Crónicas do Olheirão de Mário Pereira

Enjoativo

Anda por aí uma grande polémica em torno de um livro da autoria do anterior governador do Banco de Portugal, onde ele se queixa de eventuais pressões do primeiro-ministro.

Penso que ainda existe uma coisa chamada segredo bancário e que, acima de todos, isso obrigará o Governador do Banco de Portugal. Agora que o ex-governador do Banco de Portugal veio contar as conversas que teve no âmbito da sua atividade, porquê razão não poderá qualquer bancário fazer o mesmo?

Quando comecei a ouvir notícias sobre este livro a primeira coisa que me veio à memória foram as memórias de Cavaco Silva e, por coincidência, antes de começar a escrever esta crónica ao fazer zapping na televisão, passei por um canal de notícias que nesse momento interrompeu o que estava a passar para dar imagens do Professor Cavaco Silva a sair da sessão de apresentação do dito livro.

Além de outras coisas, pareceu-me mal que a Gulbenkian aceitasse fazer a apresentação no seu auditório, pois o objetivo era só associar a Fundação ao livro.

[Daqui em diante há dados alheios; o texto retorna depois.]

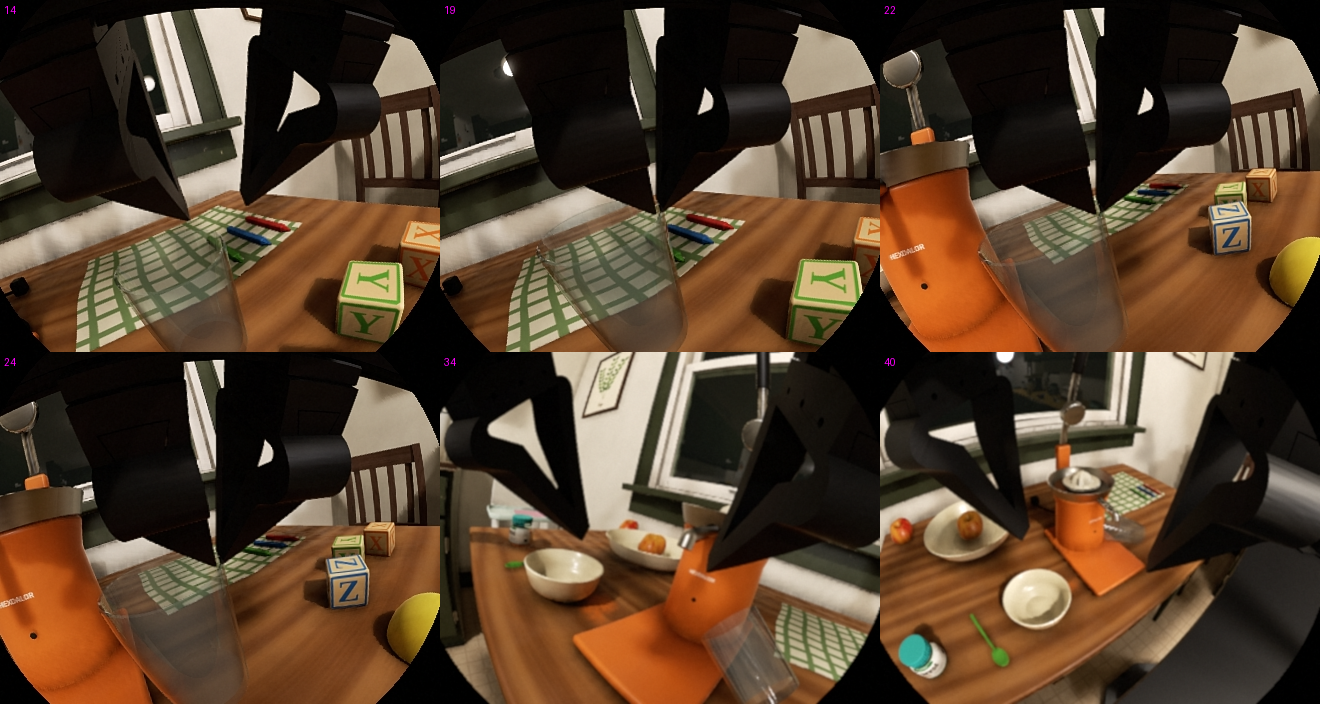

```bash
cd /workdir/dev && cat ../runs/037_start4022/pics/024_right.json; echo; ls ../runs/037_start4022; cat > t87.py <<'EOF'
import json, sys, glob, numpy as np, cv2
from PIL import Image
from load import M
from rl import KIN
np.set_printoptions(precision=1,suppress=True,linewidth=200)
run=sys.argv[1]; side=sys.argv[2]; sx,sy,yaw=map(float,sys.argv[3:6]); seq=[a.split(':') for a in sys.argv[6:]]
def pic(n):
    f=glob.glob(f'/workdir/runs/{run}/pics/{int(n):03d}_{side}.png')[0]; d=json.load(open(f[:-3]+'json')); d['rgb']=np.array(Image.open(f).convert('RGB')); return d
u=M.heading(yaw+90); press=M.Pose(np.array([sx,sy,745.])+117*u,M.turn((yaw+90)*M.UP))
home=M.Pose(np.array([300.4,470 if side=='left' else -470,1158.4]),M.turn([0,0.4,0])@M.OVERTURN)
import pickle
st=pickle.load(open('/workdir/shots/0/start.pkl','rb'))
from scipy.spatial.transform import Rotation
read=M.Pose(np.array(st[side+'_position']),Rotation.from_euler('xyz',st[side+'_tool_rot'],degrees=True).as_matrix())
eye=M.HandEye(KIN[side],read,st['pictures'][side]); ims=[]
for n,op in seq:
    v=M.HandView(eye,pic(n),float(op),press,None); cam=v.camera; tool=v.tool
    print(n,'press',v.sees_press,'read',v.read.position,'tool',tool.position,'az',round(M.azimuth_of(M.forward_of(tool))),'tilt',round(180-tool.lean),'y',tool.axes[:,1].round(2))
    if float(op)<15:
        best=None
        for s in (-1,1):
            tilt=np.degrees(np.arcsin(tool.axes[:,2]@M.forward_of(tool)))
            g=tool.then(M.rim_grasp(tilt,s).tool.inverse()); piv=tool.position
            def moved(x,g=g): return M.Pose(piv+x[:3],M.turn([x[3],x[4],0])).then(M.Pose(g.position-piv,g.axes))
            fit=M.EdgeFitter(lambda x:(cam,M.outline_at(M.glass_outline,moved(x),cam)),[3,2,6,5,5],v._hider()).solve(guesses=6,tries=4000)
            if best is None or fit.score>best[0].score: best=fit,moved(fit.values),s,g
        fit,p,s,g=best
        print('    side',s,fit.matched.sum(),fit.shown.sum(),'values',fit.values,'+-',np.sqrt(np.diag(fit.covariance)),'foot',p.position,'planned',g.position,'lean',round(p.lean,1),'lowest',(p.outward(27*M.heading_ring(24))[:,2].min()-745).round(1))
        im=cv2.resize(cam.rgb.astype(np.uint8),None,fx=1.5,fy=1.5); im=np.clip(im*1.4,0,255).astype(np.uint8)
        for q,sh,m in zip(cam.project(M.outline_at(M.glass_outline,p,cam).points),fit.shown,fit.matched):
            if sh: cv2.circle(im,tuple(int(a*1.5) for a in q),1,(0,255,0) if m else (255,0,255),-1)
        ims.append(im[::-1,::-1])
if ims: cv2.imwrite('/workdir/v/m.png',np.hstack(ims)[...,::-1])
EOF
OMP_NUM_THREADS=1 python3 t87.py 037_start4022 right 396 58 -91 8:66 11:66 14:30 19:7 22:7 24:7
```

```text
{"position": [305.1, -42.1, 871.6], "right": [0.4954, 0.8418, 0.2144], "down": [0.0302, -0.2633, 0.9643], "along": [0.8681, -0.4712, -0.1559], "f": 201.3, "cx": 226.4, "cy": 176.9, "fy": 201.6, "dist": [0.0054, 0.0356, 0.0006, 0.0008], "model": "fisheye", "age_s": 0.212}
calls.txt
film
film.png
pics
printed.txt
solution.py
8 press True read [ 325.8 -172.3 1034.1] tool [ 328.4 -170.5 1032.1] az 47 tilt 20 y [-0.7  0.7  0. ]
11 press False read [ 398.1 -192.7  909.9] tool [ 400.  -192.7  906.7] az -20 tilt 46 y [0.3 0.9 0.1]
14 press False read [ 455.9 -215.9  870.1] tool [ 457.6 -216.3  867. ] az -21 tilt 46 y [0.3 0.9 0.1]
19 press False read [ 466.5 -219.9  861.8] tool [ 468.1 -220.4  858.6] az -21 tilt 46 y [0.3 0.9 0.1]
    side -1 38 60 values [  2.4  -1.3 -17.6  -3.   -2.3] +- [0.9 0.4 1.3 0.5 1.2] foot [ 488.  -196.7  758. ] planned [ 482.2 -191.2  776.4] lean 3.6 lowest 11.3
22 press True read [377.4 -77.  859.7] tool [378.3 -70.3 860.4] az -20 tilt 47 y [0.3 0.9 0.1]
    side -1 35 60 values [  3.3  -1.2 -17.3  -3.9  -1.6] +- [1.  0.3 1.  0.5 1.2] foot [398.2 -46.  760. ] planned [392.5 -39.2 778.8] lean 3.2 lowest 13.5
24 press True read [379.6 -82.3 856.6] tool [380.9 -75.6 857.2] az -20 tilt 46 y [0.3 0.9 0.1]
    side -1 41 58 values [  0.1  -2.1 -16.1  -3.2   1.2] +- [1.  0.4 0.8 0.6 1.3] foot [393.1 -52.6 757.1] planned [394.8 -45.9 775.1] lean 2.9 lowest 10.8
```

A grande notícia é que o primeiro-ministro terá pressionado o Governador do Banco de Portugal em algumas situações. Não vejo que isso seja notícia, parece-me óbvio e natural que na relação entre o Governo e o Baco de Portugal existam pressões.

Aliás todos os governadores do Banco de Portugal costumam pressionar os governos, nomeadamente, através das suas intervenções públicas sobre política económica, entrevistas ou relatórios.

O problema foi muito bem colocado pelo presidente do BCP que disse que a questão não é se há pressões, mas se somos independentes para lhes resistir.

Não sei o que está escrito no livro, mas ver associadas a ele pessoas como Cavaco Silva e Marques Mendes, o grande especialista nacional em influências, é suficiente para perceber a intenção.

Faz-me pena ver o PSD a, tão prontamente, tentar usar esta história para atacar António Costa. Convenhamos que não diz grande coisa sobre a sua capacidade de iniciativa política.

O jogo de pressões entre o Banco de Portugal, o governo, o sistema financeiro e os grandes advogados, Bruxelas e o BCE  faz parte da vida e é natural que cada um tente fazer prevalecer os seus pontos de vista.  É por isso que pagamos 15 000€ por mês ao Governador. Se fosse para estar sentado dentro de um redoma de vidro com ar condicionado podíamos lá por um boneco. Se, como parece, o Dr. Carlos Costa ficava tão incomodado com as pressões, claramente, não estava à altura do cargo.

Subscrevo, por inteiro, uma reação do Santana Lopes em que ele, basicamente, disse que se o ex-governador do Banco de Portugal tinha alguma coisa a dizer, tinha a obrigação de o ter dito na altura e em tempo útil e se não teve coragem para o fazer então, agora não tem mais do que ficar calado.

Eu acrescentaria, que a sua atuação e os aproveitamentos a que se tem prestado, são um tanto enjoativos e confirmam que não prestava para Governador do Banco de Portugal.